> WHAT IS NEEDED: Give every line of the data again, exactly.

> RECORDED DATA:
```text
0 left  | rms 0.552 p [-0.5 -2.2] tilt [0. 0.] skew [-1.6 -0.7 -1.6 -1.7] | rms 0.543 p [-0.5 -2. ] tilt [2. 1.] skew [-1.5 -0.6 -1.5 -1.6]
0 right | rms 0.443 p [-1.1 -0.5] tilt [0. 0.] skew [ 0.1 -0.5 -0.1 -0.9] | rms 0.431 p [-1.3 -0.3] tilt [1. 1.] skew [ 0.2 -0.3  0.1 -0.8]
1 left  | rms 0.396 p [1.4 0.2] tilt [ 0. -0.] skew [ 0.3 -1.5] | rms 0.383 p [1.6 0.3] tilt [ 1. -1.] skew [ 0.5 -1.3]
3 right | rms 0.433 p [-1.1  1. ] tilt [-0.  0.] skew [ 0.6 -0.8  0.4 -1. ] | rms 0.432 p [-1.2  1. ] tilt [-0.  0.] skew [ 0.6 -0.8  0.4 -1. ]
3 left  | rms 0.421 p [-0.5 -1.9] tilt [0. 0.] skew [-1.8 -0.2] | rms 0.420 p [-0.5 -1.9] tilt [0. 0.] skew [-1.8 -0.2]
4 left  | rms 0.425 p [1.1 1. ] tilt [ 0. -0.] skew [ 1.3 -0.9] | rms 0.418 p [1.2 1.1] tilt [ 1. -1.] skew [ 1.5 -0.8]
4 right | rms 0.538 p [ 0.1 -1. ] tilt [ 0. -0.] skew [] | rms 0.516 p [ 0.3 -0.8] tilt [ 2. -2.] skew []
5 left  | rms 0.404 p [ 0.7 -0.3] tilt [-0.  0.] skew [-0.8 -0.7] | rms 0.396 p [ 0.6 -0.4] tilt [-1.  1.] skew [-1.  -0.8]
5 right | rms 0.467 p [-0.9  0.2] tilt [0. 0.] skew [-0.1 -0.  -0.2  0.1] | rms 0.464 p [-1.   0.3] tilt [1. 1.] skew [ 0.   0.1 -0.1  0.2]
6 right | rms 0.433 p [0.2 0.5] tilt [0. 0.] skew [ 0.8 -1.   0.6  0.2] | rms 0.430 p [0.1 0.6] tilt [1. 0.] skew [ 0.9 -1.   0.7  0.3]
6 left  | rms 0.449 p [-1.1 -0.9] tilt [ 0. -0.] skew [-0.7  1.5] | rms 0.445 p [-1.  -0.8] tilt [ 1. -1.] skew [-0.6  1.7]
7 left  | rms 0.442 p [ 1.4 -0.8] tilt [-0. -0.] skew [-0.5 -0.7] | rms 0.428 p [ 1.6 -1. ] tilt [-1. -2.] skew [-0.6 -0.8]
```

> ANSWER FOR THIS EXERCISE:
```text
0 left  | rms 0.552 p [-0.5 -2.2] tilt [0. 0.] skew [-1.6 -0.7 -1.6 -1.7] | rms 0.543 p [-0.5 -2. ] tilt [2. 1.] skew [-1.5 -0.6 -1.5 -1.6]
0 right | rms 0.443 p [-1.1 -0.5] tilt [0. 0.] skew [ 0.1 -0.5 -0.1 -0.9] | rms 0.431 p [-1.3 -0.3] tilt [1. 1.] skew [ 0.2 -0.3  0.1 -0.8]
1 left  | rms 0.396 p [1.4 0.2] tilt [ 0. -0.] skew [ 0.3 -1.5] | rms 0.383 p [1.6 0.3] tilt [ 1. -1.] skew [ 0.5 -1.3]
3 right | rms 0.433 p [-1.1  1. ] tilt [-0.  0.] skew [ 0.6 -0.8  0.4 -1. ] | rms 0.432 p [-1.2  1. ] tilt [-0.  0.] skew [ 0.6 -0.8  0.4 -1. ]
3 left  | rms 0.421 p [-0.5 -1.9] tilt [0. 0.] skew [-1.8 -0.2] | rms 0.420 p [-0.5 -1.9] tilt [0. 0.] skew [-1.8 -0.2]
4 left  | rms 0.425 p [1.1 1. ] tilt [ 0. -0.] skew [ 1.3 -0.9] | rms 0.418 p [1.2 1.1] tilt [ 1. -1.] skew [ 1.5 -0.8]
4 right | rms 0.538 p [ 0.1 -1. ] tilt [ 0. -0.] skew [] | rms 0.516 p [ 0.3 -0.8] tilt [ 2. -2.] skew []
5 left  | rms 0.404 p [ 0.7 -0.3] tilt [-0.  0.] skew [-0.8 -0.7] | rms 0.396 p [ 0.6 -0.4] tilt [-1.  1.] skew [-1.  -0.8]
5 right | rms 0.467 p [-0.9  0.2] tilt [0. 0.] skew [-0.1 -0.  -0.2  0.1] | rms 0.464 p [-1.   0.3] tilt [1. 1.] skew [ 0.   0.1 -0.1  0.2]
6 right | rms 0.433 p [0.2 0.5] tilt [0. 0.] skew [ 0.8 -1.   0.6  0.2] | rms 0.430 p [0.1 0.6] tilt [1. 0.] skew [ 0.9 -1.   0.7  0.3]
6 left  | rms 0.449 p [-1.1 -0.9] tilt [ 0. -0.] skew [-0.7  1.5] | rms 0.445 p [-1.  -0.8] tilt [ 1. -1.] skew [-0.6  1.7]
7 left  | rms 0.442 p [ 1.4 -0.8] tilt [-0. -0.] skew [-0.5 -0.7] | rms 0.428 p [ 1.6 -1. ] tilt [-1. -2.] skew [-0.6 -0.8]
```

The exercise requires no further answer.